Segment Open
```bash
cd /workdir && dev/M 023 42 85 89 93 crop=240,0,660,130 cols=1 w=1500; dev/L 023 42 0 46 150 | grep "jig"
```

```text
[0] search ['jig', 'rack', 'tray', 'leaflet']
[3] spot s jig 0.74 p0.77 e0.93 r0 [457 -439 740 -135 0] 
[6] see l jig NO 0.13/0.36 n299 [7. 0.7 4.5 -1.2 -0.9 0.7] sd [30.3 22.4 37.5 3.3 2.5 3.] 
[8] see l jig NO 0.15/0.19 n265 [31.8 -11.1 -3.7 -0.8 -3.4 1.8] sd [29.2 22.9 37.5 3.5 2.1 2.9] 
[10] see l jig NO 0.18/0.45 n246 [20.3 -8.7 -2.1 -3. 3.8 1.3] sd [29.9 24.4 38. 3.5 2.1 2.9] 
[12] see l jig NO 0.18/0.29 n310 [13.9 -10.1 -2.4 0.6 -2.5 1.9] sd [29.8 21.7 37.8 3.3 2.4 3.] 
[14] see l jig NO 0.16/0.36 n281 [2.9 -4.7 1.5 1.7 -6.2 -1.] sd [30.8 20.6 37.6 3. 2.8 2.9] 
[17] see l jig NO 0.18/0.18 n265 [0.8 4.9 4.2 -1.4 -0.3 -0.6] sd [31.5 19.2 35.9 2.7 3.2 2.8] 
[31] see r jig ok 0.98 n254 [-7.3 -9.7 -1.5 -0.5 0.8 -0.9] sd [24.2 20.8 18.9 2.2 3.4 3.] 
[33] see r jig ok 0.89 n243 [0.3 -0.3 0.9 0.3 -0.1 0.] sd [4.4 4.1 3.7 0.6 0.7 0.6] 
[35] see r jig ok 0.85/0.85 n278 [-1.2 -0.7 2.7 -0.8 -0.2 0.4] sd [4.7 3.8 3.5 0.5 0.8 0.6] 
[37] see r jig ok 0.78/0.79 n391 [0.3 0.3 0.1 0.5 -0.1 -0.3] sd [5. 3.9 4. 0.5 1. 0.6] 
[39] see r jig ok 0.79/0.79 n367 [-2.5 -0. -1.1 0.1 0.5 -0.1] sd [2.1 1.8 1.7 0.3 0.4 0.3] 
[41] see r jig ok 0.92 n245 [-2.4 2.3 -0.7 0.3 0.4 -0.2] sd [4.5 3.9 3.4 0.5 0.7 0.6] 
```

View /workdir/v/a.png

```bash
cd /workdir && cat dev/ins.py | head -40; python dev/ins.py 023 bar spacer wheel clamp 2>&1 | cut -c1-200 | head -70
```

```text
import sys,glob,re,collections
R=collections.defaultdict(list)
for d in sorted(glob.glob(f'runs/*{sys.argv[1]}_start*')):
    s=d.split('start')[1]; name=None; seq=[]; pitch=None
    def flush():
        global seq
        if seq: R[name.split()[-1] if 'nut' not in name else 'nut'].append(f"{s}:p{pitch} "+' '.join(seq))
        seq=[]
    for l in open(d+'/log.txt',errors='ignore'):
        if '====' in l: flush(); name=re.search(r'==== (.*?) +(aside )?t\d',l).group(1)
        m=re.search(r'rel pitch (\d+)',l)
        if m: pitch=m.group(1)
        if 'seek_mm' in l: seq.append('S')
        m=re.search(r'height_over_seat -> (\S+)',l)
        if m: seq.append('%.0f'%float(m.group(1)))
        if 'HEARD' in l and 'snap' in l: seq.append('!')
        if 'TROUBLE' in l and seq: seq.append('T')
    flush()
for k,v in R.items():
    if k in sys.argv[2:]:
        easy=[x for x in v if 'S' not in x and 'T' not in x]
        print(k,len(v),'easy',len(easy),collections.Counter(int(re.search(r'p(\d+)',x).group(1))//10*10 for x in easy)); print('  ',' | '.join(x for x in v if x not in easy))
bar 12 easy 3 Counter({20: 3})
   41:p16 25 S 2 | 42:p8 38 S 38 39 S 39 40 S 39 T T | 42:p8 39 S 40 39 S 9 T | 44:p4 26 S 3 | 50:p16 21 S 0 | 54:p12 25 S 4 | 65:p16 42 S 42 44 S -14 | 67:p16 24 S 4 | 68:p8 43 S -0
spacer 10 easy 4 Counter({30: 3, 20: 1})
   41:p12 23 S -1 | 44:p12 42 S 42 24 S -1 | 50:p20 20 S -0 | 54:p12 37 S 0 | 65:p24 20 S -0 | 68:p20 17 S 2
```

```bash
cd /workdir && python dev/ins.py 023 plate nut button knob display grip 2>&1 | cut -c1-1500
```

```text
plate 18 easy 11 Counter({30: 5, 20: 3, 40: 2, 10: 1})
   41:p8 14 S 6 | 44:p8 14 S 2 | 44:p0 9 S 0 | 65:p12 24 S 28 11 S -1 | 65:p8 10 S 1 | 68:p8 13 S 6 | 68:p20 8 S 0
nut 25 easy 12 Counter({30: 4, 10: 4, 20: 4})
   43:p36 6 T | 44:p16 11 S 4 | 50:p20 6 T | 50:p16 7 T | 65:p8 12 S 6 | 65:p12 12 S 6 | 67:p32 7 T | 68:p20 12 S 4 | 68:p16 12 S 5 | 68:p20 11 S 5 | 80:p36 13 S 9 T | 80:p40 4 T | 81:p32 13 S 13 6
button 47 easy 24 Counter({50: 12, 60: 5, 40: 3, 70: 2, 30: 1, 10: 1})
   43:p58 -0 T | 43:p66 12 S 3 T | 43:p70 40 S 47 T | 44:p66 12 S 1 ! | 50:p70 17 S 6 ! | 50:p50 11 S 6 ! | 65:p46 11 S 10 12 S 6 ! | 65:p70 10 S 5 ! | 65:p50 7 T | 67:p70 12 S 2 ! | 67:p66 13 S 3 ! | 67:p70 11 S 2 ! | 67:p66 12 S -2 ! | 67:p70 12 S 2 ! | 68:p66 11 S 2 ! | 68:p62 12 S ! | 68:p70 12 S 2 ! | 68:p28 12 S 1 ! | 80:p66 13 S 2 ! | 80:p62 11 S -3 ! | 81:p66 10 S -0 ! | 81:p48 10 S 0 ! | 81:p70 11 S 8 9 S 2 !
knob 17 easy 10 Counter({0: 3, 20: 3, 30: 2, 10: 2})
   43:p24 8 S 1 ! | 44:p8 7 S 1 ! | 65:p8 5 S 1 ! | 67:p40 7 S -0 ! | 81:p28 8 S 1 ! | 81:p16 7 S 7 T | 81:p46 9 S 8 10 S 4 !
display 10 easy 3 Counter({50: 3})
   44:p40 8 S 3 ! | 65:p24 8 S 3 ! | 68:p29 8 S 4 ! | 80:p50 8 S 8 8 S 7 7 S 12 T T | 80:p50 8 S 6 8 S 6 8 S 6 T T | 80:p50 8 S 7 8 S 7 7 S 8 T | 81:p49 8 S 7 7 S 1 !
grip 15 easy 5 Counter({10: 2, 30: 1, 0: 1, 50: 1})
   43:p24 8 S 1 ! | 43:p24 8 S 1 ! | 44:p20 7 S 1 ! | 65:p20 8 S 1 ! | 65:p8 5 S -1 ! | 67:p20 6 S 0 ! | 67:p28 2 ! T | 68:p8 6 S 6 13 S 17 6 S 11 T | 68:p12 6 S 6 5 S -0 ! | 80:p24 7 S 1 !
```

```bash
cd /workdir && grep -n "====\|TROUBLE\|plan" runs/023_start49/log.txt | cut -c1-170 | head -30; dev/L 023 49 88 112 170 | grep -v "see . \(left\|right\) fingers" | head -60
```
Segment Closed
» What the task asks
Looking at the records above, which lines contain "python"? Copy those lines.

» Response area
cd /workdir && cat dev/ins.py | head -40; python dev/ins.py 023 bar spacer wheel clamp 2>&1 | cut -c1-200 | head -70
cd /workdir && python dev/ins.py 023 plate nut button knob display grip 2>&1 | cut -c1-1500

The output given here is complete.